Une déclaration dans un contexte de tensions régionales
« Je m’en fiche complètement. L’Iran est un pays très affaibli », a affirmé le chef de l’État Américain. Ces propos interviennent après des frappes américaines et israéliennes sur le territoire iranien.
En réponse, Téhéran a mené des attaques contre des États alliés des États-Unis dans la région du Golfe. Cette séquence a ravivé les craintes d’une escalade militaire au Moyen-Orient, plaçant la compétition sportive dans un climat diplomatique tendu.
À trois mois du coup d’envoi, la question de la participation iranienne dépasse désormais le strict cadre sportif.
Une qualification acquise, mais des incertitudes
Sur le plan sportif, l’Iran s’est qualifié pour une quatrième Coupe du monde consécutive. La sélection doit débuter la compétition à Los Angeles face à la Nouvelle-Zélande et à la Belgique, avant un troisième match de groupe à Seattle contre l’Égypte.
Cependant, l’avenir reste incertain. Le président de la fédération iranienne de football, Mehdi Taj, a indiqué que les responsables sportifs examinaient les décisions à prendre dans le contexte actuel. Aucune décision officielle n’a été annoncée à ce stade.
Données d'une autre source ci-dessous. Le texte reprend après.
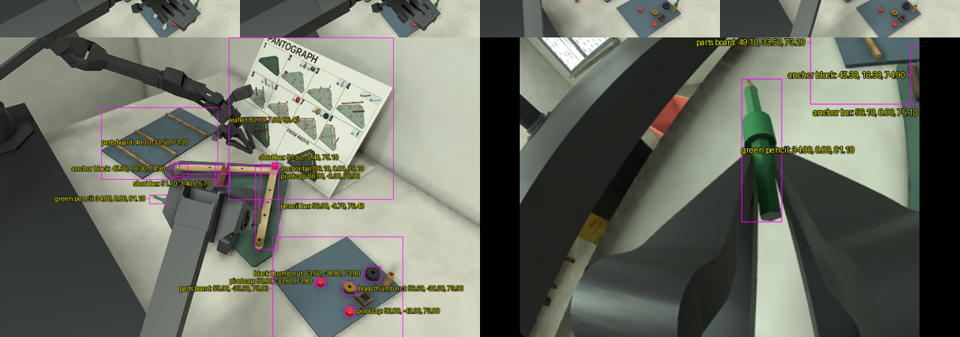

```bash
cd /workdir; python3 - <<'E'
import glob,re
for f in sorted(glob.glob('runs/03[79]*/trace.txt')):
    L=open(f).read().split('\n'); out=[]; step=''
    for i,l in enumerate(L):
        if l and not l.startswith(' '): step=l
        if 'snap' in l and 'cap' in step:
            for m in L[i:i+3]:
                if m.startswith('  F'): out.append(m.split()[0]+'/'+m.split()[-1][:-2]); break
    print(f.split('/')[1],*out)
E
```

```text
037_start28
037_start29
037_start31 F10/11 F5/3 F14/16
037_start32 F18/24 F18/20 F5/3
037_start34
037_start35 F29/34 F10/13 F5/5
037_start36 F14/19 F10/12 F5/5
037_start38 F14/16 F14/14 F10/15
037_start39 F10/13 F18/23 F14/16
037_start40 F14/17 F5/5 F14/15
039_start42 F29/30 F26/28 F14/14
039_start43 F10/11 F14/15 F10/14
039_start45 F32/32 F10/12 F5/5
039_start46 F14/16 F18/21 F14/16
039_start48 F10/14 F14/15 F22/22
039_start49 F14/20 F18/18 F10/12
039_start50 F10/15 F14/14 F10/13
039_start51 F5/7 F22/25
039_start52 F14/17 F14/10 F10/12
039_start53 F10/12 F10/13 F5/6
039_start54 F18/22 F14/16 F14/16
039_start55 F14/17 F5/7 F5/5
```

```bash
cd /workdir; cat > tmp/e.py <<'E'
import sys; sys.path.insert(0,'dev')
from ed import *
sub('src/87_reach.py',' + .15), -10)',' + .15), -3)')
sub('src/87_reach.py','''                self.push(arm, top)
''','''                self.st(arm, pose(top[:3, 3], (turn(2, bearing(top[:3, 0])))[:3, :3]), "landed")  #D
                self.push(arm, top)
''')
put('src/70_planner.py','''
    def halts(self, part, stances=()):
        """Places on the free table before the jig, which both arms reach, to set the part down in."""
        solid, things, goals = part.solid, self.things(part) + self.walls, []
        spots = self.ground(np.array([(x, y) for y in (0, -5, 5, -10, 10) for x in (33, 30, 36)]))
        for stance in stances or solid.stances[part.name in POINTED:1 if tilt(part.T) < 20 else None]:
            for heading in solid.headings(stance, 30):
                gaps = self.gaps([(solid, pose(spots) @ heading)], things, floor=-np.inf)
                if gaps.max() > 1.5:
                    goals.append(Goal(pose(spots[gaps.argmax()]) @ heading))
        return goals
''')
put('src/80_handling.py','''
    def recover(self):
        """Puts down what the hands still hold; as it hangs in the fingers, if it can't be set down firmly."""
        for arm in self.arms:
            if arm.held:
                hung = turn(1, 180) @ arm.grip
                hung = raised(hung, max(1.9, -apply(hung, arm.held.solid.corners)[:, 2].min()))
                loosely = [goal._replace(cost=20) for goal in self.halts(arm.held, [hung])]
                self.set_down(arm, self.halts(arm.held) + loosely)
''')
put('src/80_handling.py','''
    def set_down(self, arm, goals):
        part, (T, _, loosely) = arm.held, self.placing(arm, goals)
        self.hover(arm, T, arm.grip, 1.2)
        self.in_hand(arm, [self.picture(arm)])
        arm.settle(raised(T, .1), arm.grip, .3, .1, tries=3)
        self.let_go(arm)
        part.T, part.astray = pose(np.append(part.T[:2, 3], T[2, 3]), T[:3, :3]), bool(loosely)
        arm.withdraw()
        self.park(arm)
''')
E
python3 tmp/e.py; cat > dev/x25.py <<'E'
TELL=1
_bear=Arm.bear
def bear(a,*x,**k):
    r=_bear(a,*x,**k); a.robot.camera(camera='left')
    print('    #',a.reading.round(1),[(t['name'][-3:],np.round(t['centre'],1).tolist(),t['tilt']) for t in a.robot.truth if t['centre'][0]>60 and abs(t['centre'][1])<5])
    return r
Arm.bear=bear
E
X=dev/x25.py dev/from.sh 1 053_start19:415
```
La FIFA mise sur la stabilité du tournoi
Du côté de la FIFA, le ton se veut mesuré. Son secrétaire général, Mattias Grafström, a rappelé que l’objectif principal demeure l’organisation d’un tournoi sûr, avec la participation de toutes les équipes qualifiées.
Les États-Unis, pays hôte principal, se retrouvent ainsi face à un défi d’image et d’organisation. Si aucune remise en cause formelle n’est actée, l’évolution de la situation géopolitique pourrait peser sur le déroulement du Mondial.